Inwardness or Inwardism?

I have quite enjoyed following Jeremy Ridenour’s blog.  I find his contributions reflect a clarity and charity (sorry those were the two best words I could think of) that is seldom found in this nook of the blogosphere.  In his final comment on a recent engagement with Adam Kotsko’s The Politic’s of Redemption a thought has continued to linger in my mind.

He concludes his post,

Comments: On a personal note, yesterday I taught Bonhoeffer’s religionless Christianity in Sunday school at my mainline church. The class seemed to take quite nicely to his critique of Barth and Bonhoeffer’s idea of a suffering God. However, most were quite uncomfortable with the idea of abandoning piety and a personal relationship with God. I think Bonhoeffer’s critique is Lutheran in character because he worries that this turn inward is a false start. Luther continued to emphasize that Christ is found on the cross not inside the heart of the individual believer.
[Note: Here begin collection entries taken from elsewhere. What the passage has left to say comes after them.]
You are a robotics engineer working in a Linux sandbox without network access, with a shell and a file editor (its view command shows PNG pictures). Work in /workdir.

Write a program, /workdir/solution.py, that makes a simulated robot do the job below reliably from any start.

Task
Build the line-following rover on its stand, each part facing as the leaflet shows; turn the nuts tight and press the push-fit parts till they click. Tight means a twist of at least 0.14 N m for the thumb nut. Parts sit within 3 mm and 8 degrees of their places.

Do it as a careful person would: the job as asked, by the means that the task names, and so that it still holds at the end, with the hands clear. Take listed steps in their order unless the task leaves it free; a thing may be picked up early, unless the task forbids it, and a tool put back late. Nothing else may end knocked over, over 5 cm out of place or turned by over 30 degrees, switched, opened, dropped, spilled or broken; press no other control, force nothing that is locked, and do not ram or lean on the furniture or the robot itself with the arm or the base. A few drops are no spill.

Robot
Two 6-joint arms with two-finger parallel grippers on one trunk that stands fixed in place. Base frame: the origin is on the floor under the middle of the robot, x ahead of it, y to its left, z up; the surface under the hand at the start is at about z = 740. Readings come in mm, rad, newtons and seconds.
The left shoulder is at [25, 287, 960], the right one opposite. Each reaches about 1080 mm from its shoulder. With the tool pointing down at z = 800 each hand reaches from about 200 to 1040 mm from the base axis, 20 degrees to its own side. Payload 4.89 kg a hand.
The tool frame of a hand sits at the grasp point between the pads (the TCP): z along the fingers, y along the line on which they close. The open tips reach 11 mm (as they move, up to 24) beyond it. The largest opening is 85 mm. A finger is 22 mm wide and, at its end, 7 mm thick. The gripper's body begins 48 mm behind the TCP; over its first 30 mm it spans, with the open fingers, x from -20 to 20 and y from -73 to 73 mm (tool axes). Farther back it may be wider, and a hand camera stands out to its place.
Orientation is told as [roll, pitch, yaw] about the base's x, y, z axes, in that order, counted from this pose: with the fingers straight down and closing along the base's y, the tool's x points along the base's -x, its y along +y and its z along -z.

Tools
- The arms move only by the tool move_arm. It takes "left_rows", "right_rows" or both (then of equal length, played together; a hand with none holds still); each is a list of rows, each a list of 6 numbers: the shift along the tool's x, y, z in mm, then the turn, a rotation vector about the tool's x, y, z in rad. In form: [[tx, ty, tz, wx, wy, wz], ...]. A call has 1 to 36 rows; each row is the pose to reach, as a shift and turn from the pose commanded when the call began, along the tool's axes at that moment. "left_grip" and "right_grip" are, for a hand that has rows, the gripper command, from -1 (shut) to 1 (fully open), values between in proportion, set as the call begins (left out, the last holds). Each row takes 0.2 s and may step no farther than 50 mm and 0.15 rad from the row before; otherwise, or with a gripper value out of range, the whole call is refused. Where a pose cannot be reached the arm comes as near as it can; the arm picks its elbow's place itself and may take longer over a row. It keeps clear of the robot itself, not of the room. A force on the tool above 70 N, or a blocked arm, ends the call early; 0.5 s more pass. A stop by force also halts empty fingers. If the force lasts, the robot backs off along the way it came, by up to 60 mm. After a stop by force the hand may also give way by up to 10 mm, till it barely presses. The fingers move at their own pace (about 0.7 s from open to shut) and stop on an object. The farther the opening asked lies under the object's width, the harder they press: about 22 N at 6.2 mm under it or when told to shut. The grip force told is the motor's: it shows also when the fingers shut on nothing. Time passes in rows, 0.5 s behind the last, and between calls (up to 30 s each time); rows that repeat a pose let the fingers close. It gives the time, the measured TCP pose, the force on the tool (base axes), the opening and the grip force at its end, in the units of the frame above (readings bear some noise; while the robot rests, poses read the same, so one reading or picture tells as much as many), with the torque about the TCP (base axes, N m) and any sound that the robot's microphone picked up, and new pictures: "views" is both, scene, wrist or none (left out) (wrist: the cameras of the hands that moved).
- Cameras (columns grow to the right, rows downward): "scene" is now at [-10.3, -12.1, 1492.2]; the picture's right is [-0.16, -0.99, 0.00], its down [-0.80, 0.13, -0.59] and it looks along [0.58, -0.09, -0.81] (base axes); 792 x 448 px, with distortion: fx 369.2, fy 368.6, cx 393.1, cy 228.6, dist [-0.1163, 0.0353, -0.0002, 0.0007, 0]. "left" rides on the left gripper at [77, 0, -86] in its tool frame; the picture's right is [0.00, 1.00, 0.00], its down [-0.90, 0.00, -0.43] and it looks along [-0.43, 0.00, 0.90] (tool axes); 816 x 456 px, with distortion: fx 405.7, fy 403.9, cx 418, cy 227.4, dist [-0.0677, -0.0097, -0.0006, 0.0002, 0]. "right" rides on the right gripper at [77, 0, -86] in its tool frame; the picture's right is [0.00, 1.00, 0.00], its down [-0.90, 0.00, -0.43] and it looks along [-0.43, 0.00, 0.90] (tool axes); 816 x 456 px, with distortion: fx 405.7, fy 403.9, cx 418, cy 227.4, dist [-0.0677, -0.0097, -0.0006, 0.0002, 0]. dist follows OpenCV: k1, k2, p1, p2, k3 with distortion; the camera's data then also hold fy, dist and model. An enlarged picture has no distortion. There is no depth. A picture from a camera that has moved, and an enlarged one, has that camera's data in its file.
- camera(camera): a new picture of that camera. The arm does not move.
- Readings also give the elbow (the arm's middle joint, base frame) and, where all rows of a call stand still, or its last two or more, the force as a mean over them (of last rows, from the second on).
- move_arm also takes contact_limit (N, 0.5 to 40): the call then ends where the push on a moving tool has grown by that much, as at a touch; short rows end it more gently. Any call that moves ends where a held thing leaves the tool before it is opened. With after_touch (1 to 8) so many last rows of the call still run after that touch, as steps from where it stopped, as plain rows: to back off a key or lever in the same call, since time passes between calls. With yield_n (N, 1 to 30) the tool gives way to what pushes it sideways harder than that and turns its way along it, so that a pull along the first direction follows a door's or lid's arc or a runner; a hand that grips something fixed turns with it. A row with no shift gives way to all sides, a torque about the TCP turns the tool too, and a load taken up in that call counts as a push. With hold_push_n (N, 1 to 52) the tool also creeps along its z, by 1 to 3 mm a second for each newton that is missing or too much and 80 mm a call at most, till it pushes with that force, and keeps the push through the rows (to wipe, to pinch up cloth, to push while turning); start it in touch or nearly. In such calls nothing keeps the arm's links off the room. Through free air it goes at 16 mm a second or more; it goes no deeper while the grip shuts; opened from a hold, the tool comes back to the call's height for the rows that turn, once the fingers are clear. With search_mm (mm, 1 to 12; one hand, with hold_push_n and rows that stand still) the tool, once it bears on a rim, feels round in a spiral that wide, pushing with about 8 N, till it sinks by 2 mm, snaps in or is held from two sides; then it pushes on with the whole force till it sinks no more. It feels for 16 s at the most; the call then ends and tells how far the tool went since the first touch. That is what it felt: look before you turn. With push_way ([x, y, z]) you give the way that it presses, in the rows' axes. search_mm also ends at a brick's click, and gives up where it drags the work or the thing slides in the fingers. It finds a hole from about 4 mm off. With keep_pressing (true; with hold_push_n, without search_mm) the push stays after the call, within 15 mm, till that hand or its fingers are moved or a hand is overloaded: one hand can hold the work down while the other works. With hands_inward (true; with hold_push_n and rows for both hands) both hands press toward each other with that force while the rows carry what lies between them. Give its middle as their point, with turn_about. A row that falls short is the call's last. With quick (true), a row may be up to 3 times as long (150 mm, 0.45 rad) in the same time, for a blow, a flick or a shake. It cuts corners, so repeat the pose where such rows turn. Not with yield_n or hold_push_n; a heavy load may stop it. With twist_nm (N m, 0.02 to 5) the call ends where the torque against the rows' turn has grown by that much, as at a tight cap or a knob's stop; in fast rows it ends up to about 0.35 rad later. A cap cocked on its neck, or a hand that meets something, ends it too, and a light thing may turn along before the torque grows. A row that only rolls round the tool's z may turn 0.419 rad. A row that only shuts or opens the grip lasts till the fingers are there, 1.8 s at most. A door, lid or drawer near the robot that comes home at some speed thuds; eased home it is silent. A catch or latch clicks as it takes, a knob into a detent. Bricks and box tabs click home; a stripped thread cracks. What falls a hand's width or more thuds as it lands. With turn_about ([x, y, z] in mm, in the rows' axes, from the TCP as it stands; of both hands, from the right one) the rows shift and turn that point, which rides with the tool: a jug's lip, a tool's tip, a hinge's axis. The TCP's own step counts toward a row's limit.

If Bonoheffer’s ultimate aim is to promote a Christianity that is solely focused on living in this world, then we have to come to terms with the fact that inwardness is an obstacle to being in communion with one another. It breeds narcissism and self-righteousness. Encountering God on the cross requires that the body of Christ tear down the crosses society has erected to serve the disenfranchised. God can only be found in the midst of suffering because God in Christ has let Godself be pushed out of the world onto the cross.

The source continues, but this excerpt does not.